La saga di Susya – 350 abitanti dediti alla pastorizia, all’apicoltura e alcuni di loro anche all’agricoltura – si trascina nei tribunali di Israele da un decennio. Adesso la sua sorte è balzata all’attenzione internazionale. «Facciamo un forte appello alle autorità affinchè si astengano da demolizioni in quel villaggio«, ha detto a Washington un portavoce del Dipartimento di Stato. »Sarebbero dannose, provocatorie». Anche l’Unione europea ha fatto appello da Bruxelles affinchè Israele fermi a Susya «i piani di un trasferimento forzato della popolazione e le demolizioni».

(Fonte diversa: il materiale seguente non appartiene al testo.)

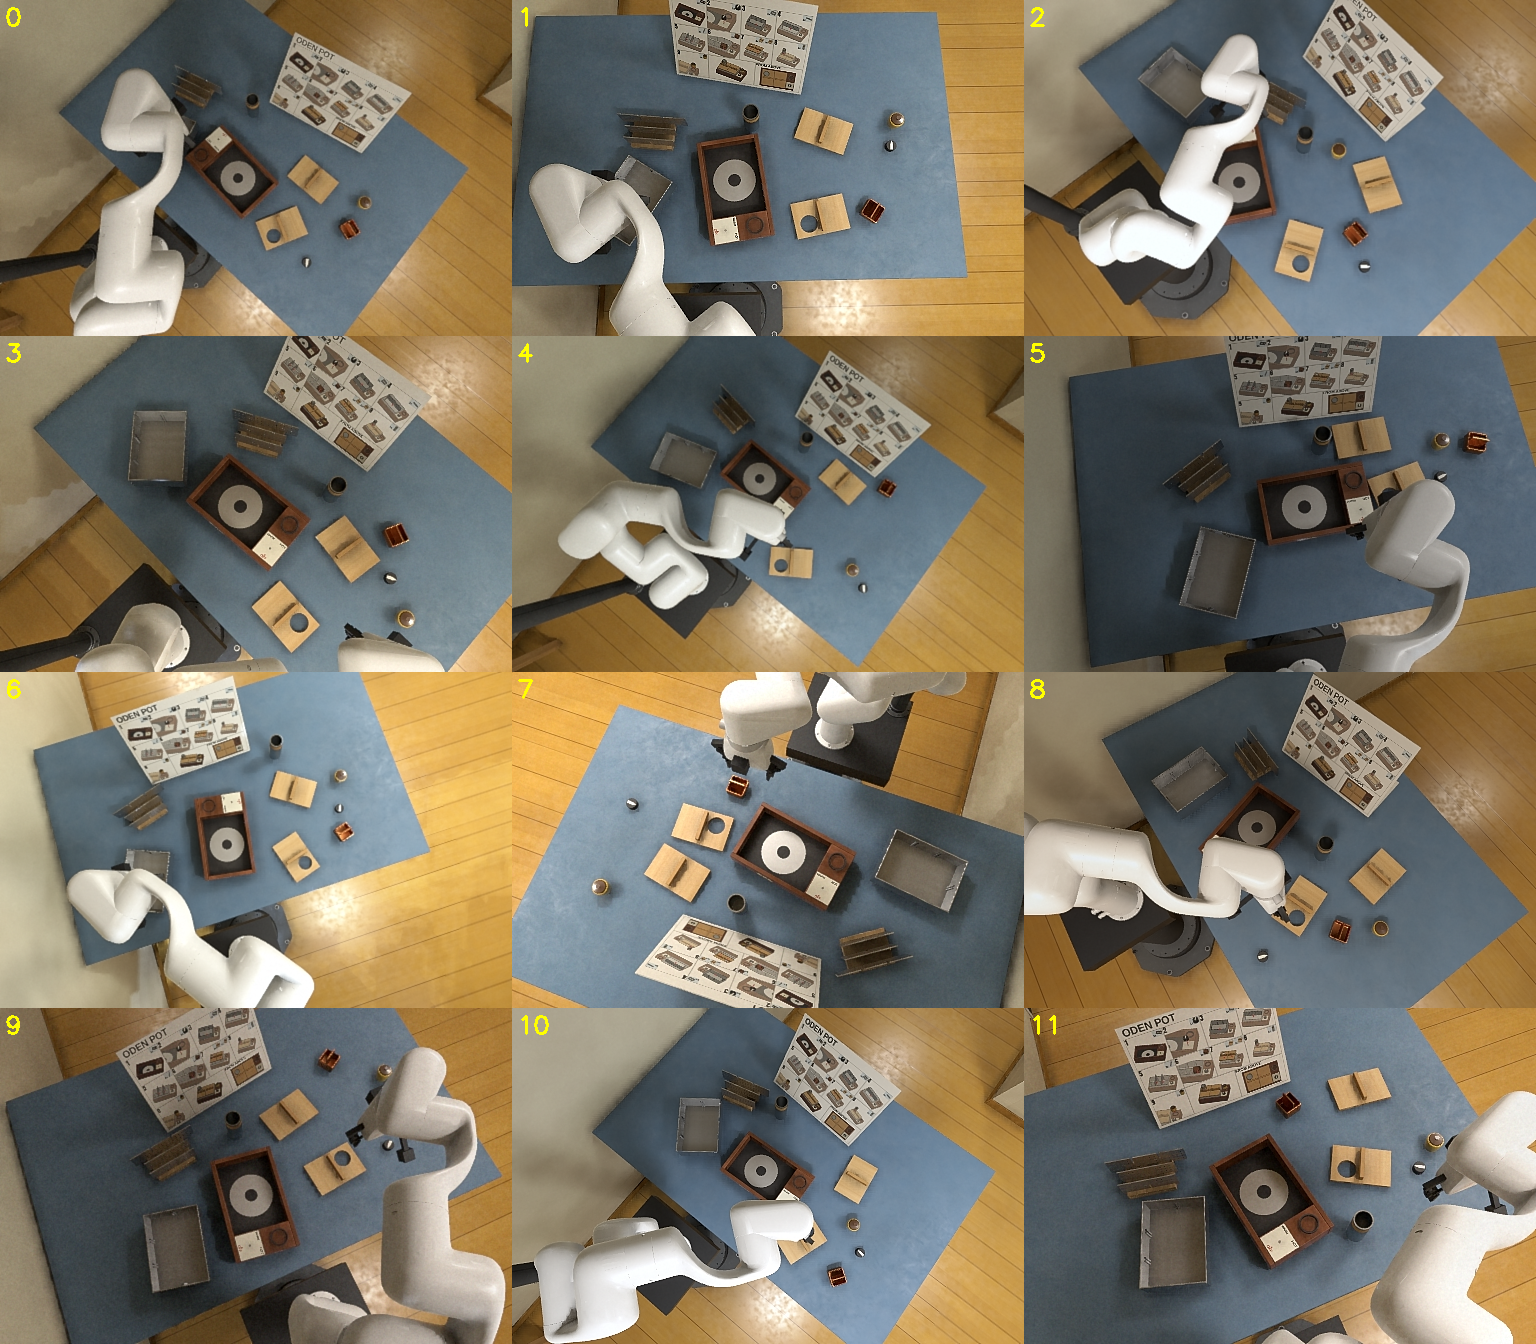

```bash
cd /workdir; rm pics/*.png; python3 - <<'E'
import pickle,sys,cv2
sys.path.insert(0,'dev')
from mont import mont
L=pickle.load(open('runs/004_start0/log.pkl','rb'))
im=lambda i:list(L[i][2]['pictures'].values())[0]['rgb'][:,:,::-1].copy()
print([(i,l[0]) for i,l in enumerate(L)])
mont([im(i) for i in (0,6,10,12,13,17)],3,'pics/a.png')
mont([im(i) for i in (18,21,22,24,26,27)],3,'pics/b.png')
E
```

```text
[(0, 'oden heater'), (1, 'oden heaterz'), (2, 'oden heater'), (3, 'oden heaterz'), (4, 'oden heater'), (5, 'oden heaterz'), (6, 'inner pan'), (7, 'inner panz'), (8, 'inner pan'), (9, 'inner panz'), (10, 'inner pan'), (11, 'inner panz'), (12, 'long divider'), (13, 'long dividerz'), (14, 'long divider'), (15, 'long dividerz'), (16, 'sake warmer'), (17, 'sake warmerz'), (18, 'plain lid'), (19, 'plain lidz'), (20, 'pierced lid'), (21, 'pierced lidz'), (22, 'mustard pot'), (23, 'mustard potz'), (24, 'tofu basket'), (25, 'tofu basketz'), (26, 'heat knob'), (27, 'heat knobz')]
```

Sdegno è stato ovviamente espresso dalle fazioni politiche palestinesi. Il villaggio si trova nelle ‘Aree C’ (62% della Cisgiordania) sotto completo controllo militare israeliano. La sua demolizione è stata confermata nel maggio scorso dalla Corte Suprema di Gerusalemme, che ha respinto un ricorso degli abitanti. Questi sostengono di essere in possesso degli atti di proprietà delle terre, risalenti al periodo dell’impero ottomano.
Di recente Haaretz ha anche scritto che il villaggio – composto oggi da tende e da prefabbricati in lamiera – si troverebbe, almeno in parte, su terre private palestinesi. Ma quelle ed altre carte sono apparse vaghe, imprecise. Non hanno in definitiva persuaso i giudici, che hanno comunque rinviato le demolizioni a «dopo il Ramadan». Ogni giorno, adesso, potrebbe essere quello decisivo.
Alla Knesset (parlamento) il viceministro della Difesa Ely Ben Dahan ha detto che «il villaggio di Susya non esiste. È solo un espediente dei gruppi di sinistra». «Io a Susya ci sono nato nel 1946. Ho due anni in più dello stato di Israele! Che diritto hanno di distruggere le nostre case?», chiede Abu Jehad sorseggiando un caffè circondato da una decina di nipotini. «Possono distruggere le nostre abitazioni«, prosegue, »ma non la nostra volontà di rimanere». Non è la prima volta, sostiene, che il villaggio viene distrutto: così fu nel 1986, «per fare spazio ad un insediamento israeliano».
Poi nel 2002, »dopo l’uccisione di un colono« in una zona vicina. «Solo un’intensa pressione internazionale può bloccare le demolizioni», dichiara Nawajaa. «Il governo israeliano è ostaggio dei coloni», aggiunge, riferendosi all’influenza dei nazionalisti nella coalizione di Benyamin Netanyahu. Mentre il sole tramonta sulle brulle colline dove sorge Susya i ragazzini giocano a pallone, tra rocce e sterpi secchi. I pastori tornano con le pecore dal pascolo mentre le donne preparano la cena, angosciate al pensiero che quello potrebbe essere uno degli ultimi pasti consumati nel villaggio.